Under such circumstances, for example, Patent Document 1 describes examples of a composition that is a rubber material for an inner layer (inner tube) of a refrigerant-transporting hose including no resin layer, the composition containing 100 parts by mass of butyl rubber, 40 parts by mass of carbon black (SEAST 116, available from Tokai Carbon Co., Ltd.), and 110 parts by mass of talc, and the like.
The present inventors prepared a rubber composition with reference to the examples in Patent Document 1 and discovered that the processability (roll processability such as sheeting capability and winding property, and extrudability) of the rubber composition does not necessarily satisfy the currently required level. The present inventors manufactured a refrigerant-transporting hose including an inner tube made from the prepared rubber composition and a reinforcing layer disposed outward of the inner tube and discovered that the hose properties (strength at break, elongation at break, 100% modulus, and refrigerant permeation resistance) of the hose do not necessarily satisfy the currently required level.
In light of the foregoing, an object of the present invention is to provide a rubber composition for a refrigerant-transporting hose having excellent processability and hose properties, and a refrigerant-transporting hose including an inner tube manufactured using the rubber composition for a refrigerant-transporting hose.
As a result of conducting diligent research on the above problem, the present inventors have discovered that the above problem can be solved by adjusting the iodine adsorption number and the content of carbon black and completed the present invention.
That is, the present inventors discovered that the problems described above can be solved by the following features.
(1) A rubber composition for a refrigerant-transporting hose including at least an inner tube and a reinforcing layer disposed outward of the inner tube, wherein the rubber composition is used for manufacture of the inner tube, the rubber composition including:
butyl rubber;
a scale-like filler; and
carbon black;
an iodine adsorption number of the carbon black being from 65 to 150 mg/g;
a content of the scale-like filler being 20 parts by mass or greater, per 100 parts by mass of the butyl rubber; and
a content of the carbon black being 20 parts by mass or greater and less than 50 parts by mass, per 100 parts by mass of the butyl rubber.

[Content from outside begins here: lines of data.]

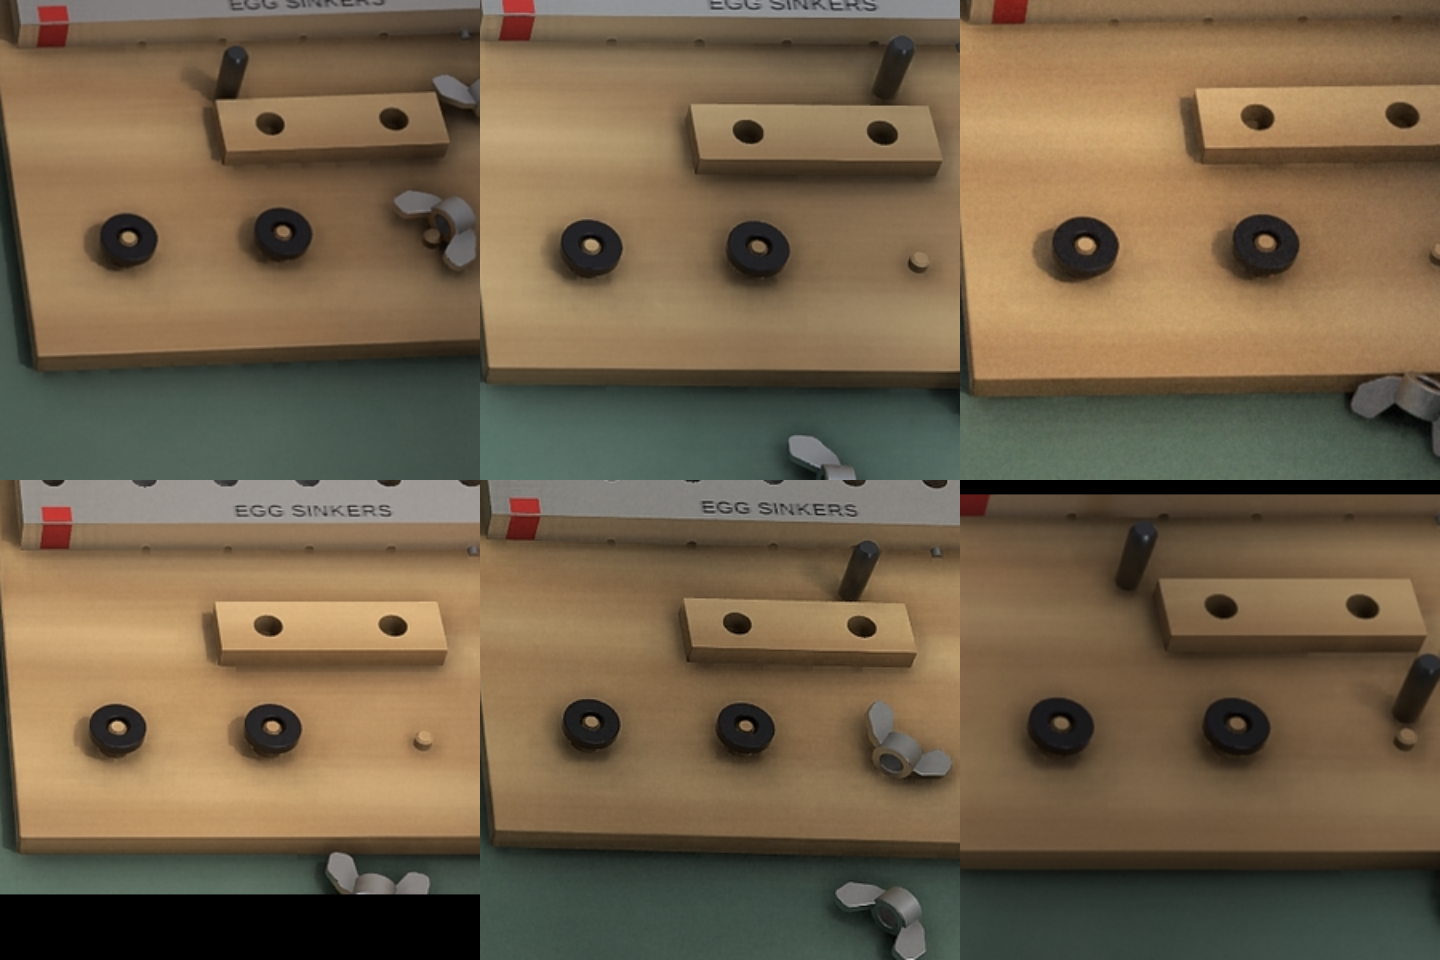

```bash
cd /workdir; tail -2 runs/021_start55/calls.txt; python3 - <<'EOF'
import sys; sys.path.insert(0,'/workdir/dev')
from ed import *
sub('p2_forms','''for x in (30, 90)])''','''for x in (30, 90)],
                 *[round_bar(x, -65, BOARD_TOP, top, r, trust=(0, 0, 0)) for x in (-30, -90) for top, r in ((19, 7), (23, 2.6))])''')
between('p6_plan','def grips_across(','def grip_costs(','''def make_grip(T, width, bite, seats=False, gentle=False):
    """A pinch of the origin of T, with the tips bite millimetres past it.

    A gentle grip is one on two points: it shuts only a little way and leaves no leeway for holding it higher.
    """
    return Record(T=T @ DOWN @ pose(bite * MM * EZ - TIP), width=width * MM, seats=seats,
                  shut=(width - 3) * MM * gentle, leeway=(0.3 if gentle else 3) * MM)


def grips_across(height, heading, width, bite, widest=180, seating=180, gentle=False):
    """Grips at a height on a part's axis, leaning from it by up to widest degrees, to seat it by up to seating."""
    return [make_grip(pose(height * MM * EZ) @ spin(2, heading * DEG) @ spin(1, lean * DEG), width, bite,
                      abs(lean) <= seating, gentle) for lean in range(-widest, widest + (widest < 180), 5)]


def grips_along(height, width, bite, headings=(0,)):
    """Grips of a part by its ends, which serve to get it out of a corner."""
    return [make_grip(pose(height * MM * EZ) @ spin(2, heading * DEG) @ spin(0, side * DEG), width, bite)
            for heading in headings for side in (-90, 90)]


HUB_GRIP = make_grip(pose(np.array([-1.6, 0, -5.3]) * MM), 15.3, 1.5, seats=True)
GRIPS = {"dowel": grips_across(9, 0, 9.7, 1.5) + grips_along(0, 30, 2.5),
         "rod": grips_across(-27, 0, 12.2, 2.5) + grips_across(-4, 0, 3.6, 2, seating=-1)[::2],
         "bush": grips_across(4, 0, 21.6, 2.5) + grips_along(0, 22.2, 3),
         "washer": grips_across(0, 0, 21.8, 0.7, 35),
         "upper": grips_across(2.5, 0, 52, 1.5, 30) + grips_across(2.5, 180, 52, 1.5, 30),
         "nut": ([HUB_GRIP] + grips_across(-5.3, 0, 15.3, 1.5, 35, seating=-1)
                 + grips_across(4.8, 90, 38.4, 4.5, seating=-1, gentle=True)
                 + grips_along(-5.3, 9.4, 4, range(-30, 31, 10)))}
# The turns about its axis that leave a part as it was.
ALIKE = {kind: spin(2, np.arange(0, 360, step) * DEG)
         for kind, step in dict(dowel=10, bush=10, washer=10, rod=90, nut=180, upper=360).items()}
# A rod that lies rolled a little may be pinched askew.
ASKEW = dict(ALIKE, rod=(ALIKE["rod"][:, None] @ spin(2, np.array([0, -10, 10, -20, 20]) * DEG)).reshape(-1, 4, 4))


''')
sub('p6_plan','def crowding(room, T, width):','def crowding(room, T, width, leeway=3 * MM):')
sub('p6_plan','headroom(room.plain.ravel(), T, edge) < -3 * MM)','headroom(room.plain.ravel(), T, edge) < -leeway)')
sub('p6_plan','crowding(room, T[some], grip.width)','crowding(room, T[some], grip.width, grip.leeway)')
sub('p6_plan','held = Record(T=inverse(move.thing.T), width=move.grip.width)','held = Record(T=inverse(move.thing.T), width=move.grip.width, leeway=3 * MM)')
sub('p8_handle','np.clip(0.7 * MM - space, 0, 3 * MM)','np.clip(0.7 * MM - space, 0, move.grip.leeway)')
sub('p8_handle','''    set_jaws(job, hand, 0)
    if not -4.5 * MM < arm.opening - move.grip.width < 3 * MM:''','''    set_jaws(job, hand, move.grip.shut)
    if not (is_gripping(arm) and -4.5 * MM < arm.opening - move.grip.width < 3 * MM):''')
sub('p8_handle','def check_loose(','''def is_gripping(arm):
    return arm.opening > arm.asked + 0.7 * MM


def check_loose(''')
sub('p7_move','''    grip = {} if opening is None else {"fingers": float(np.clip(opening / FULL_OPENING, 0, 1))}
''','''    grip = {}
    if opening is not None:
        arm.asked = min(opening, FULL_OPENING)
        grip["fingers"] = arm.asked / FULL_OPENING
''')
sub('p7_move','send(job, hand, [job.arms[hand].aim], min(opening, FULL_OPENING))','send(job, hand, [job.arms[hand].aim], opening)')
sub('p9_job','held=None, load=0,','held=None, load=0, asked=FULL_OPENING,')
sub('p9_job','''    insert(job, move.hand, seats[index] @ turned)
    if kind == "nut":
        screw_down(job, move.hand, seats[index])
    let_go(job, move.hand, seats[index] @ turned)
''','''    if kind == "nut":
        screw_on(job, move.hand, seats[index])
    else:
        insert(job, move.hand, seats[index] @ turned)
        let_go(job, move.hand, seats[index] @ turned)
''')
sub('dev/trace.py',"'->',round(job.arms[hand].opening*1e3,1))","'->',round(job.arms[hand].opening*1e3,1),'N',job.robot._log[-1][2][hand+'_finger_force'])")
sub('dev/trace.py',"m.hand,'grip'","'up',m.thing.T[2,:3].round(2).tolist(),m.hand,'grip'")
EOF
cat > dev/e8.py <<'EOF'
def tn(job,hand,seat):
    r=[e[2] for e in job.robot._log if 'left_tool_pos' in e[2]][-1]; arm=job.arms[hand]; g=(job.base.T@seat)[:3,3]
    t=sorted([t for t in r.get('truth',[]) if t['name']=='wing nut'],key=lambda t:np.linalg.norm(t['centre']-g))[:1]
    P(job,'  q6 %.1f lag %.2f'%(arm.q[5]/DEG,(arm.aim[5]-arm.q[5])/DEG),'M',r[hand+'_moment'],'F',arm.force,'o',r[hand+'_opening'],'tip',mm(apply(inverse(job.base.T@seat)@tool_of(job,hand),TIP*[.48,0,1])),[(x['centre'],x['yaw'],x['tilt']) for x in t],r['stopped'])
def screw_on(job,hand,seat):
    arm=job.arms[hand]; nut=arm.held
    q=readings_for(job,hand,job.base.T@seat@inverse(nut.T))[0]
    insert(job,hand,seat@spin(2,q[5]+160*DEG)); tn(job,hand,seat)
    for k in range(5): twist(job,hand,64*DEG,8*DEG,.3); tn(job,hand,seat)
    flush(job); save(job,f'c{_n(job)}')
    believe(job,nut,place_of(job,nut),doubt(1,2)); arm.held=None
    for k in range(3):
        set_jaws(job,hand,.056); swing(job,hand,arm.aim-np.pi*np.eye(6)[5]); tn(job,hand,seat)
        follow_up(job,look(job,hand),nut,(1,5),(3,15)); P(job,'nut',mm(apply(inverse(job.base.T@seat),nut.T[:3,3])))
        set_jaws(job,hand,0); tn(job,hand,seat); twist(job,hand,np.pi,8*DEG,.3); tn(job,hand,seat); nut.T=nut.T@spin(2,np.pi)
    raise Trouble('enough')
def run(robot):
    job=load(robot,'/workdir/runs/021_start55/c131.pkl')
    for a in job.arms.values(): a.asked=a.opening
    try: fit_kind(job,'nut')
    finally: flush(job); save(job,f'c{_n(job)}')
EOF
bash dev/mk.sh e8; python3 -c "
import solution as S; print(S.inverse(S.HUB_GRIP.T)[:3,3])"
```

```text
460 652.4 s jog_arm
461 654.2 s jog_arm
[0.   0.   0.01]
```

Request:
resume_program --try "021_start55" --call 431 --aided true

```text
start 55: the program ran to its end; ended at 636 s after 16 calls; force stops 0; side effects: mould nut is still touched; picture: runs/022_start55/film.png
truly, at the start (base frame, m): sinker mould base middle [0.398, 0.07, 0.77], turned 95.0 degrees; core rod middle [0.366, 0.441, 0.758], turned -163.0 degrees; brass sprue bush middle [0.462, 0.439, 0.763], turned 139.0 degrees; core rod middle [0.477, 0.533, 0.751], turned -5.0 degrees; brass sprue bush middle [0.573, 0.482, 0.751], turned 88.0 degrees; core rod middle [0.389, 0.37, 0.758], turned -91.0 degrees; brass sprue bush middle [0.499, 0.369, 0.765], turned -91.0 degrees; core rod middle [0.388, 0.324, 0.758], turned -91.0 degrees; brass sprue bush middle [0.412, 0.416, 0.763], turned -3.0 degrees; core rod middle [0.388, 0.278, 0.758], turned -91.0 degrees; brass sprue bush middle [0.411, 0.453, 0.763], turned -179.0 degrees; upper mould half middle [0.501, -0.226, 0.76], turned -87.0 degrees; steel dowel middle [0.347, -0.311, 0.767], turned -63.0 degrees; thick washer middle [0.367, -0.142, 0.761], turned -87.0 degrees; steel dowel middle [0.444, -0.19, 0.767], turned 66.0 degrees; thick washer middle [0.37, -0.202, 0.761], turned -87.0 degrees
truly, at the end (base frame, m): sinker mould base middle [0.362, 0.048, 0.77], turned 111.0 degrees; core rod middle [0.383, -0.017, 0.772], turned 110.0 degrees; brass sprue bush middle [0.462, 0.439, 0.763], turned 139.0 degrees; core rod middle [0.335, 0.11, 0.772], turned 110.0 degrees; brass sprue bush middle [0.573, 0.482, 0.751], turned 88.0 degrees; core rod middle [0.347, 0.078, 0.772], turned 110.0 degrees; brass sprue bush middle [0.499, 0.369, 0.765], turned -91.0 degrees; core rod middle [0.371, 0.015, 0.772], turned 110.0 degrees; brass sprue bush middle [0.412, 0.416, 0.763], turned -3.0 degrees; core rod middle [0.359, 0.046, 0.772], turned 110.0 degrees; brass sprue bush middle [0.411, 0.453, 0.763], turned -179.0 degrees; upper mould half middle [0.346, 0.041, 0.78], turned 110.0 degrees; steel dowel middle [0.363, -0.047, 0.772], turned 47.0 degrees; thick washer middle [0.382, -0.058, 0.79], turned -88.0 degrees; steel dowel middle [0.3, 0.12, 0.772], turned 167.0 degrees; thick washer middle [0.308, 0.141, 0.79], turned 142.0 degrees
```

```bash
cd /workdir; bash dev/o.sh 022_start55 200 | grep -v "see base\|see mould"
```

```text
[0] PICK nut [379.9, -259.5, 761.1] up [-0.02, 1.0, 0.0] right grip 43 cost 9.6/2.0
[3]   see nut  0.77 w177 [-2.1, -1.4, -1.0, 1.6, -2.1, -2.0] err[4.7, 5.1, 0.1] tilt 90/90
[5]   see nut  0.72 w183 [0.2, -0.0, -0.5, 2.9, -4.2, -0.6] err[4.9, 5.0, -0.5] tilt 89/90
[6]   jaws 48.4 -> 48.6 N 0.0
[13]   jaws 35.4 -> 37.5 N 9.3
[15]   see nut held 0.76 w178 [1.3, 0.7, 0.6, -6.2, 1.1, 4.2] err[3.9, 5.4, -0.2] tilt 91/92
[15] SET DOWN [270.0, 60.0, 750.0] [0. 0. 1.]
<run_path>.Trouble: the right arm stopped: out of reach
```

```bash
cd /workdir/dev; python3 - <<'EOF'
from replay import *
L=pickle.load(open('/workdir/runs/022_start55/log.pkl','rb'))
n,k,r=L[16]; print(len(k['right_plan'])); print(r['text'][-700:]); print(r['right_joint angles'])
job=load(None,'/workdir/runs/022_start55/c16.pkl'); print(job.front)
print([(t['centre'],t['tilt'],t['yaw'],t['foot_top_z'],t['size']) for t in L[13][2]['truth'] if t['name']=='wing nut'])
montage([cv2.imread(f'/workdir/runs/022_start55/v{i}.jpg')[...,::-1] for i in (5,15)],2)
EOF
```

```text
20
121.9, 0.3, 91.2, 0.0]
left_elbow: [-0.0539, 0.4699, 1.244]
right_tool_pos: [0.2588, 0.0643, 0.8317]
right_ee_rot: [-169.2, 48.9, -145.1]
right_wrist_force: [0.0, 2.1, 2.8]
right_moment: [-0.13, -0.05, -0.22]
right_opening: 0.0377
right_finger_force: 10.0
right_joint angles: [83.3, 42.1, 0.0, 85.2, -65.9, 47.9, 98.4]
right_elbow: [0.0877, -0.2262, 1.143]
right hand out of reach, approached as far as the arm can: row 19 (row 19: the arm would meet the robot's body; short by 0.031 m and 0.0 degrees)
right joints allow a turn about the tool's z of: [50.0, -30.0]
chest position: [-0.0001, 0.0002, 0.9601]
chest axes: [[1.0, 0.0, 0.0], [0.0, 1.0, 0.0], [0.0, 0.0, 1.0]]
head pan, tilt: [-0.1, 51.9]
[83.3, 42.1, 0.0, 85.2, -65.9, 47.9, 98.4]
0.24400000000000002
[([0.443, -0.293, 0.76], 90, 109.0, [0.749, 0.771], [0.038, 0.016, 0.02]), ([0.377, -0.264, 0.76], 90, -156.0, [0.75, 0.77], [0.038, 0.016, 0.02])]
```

(2) The rubber composition for a refrigerant-transporting hose according to (1), wherein the content of the scale-like filler is from 80 to 150 parts by mass, per 100 parts by mass of the butyl rubber.
(3) The rubber composition for a refrigerant-transporting hose according to (1) or (2), wherein the scale-like filler is talc.
(4) The rubber composition for a refrigerant-transporting hose according to any one of (1) to (3), wherein a total content of the scale-like filler and the carbon black is from 50 to 60 mass % relative to a total amount of the composition.
(5) The rubber composition for a refrigerant-transporting hose according to any one of (1) to (4), wherein a coolant for the refrigerant-transporting hose is HFO-1234yf or HFC-134a.
(6) A refrigerant-transporting hose comprising at least an inner tube and a reinforcing layer disposed outward of the inner tube, the inner tube being manufactured using the rubber composition for a refrigerant-transporting hose according to any one of (1) to (5).
As shown in below, according to the present invention, a rubber composition for a refrigerant-transporting hose having excellent processability and hose properties, and a rubber composition for a refrigerant-transporting hose in which an inner tube is produced by using the rubber composition for a refrigerant-transporting hose can be provided.
Hereinafter, a rubber composition for a refrigerant-transporting hose and a refrigerant-transporting hose according to an embodiment of the present invention will be described.
Note that in the present specification, numerical ranges indicated using “(from) . . . to . . . ” include the former number as the lower limit value and the latter number as the upper limit value.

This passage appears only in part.